O Conselho Pleno da OAB Nacional reconheceu Esperança Garcia como a primeira advogada brasileira. Ela foi uma mulher negra escravizada que lutou contra a situação a qual ela e outras pessoas foram submetidas. Durante a última sessão do ano, nesta sexta-feira (25), o presidente Beto Simonetti comunicou que a direção nacional da OAB aprovou o reconhecimento e a construção de um busto em homenagem a ela a ser colocado na sede do Conselho Federal da entidade, em Brasília.
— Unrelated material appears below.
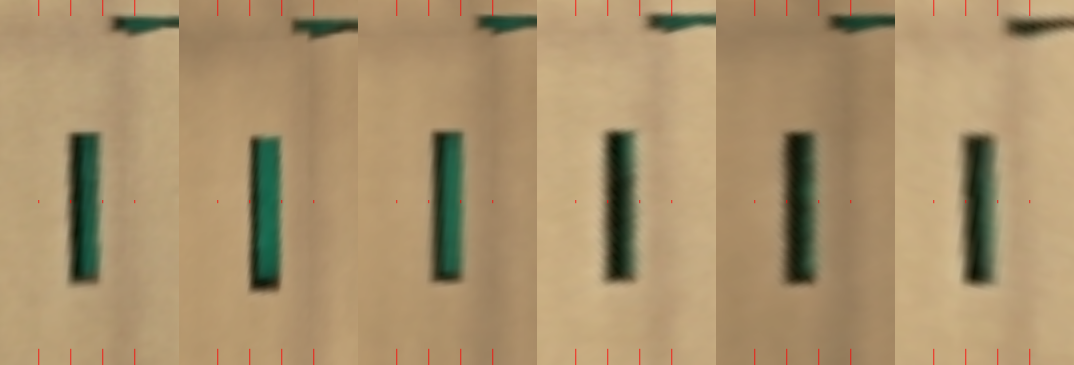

O tema foi abraçado pelo CFOAB pela então presidente da Comissão Nacional da Mulher Advogada (CNMA) e hoje presidente da OAB-BA, Daniela Borges, e a então presidente da Comissão Nacional de Promoção da Igualdade (CNPI) da OAB, hoje conselheira federal Silvia Cerqueira (BA). Ambas fizeram o requerimento em nome da história de Esperança Garcia ainda na gestão 2019-2022, que foi também encampado pelas atuais presidentes dos órgãos, Cristiane Damasceno, na CNMA, e Alessandra Benedito, na CNPI.
“Mulher negra e escravizada peticionou, com o pouco conhecimento que tinha, das letras da lei, ao governador da capitania do Piauí para denunciar as violências pelas quais ela, suas companheiras e seus filhos passavam. A decisão é absolutamente oportuna, especialmente pela simbologia do mês de novembro, em que se comemora no dia 20 o Dia da Consciência Negra”, disse o presidente da OAB Nacional. Ele reforçou, ainda, que a Ordem promove a campanha Novembro Preto, com o objetivo de falar sobre os avanços e impactos das questões raciais.
“Que Esperança Garcia seja reconhecida como a primeira advogada brasileira. Para homenagear a história de Esperança Garcia, nada mais justo que reconheçamos agora a importância e declarar que ela é, sim, a primeira advogada do Brasil”, declarou Beto Simonetti.
HISTÓRIA DA PRIMEIRA ADVOGADA
Esperança Garcia foi uma mulher negra escravizada reconhecida, em 2017, pela OAB-PI, como a primeira advogada piauiense. Em 6 de setembro de 1770, ela escreveu uma petição ao governador da Capitania em que denunciava as situações de violências pelas quais crianças e mulheres passavam e pedia providências. A data foi instituída como o Dia Estadual da Consciência Negra, em 1999.
O documento histórico é uma das primeiras cartas de direito de que se tem notícia. É um símbolo de resistência e ousadia na luta por direitos no contexto do Brasil escravocrata no século 18 – mais de 100 anos antes de o Estado brasileiro reconhecê-los formalmente. Sabe-se que Esperança nasceu em 1751, no Piauí, mas não se sabe a data de sua morte.
O reconhecimento da importância dela feito pela seccional do Piauí teve como ato fundamental a atuação do movimento negro do estado e da Comissão Estadual da Verdade da Escravidão Negra da Ordem do Piauí, então presidida pela professora Maria Sueli Rodrigues. À época, foi produzido o “Dossiê Esperança Garcia: Símbolo de Resistência na Luta pelo Direito”, de 149 páginas, que resultou no ato simbólico, 247 anos depois da carta, também chamada de “o primeiro habeas corpus do Brasil”.
O dossiê destaca que, ainda que na época não existisse direito formalmente constituído como na Constituição de 1988, a carta tem natureza jurídica, uma vez que adota caráter de petição. Esperança demonstra conhecer a função das autoridades, do poder exercido pelo governador na época e dos seus poucos direitos. Sua carta se atém apenas a violações às quais foi submetida que desrespeitavam leis como o Decreto 1.695 de setembro de 1869, que proibia a venda de escravos debaixo de pregão, separar o marido da mulher, o filho do pai da mãe, salvo quando maiores de 15 anos. Outro aspecto jurídico da carta de Esperança é a natureza coletiva das reivindicações.
Possivelmente, Esperança Garcia aprendeu a ler e escrever português com padres jesuítas. Após a expulsão da congregação do Brasil, pelo marquês de Pombal, e a passagem da fazenda para outros senhores de escravos, ela foi transferida para terras do capitão Antônio Vieira de Couto. Longe do marido e dos filhos maiores, usou a escrita como forma de luta para reivindicar uma vida com dignidade. A carta foi encontrada em 1979 no arquivo público do Piauí, pelo pesquisador e historiador Luiz Mott.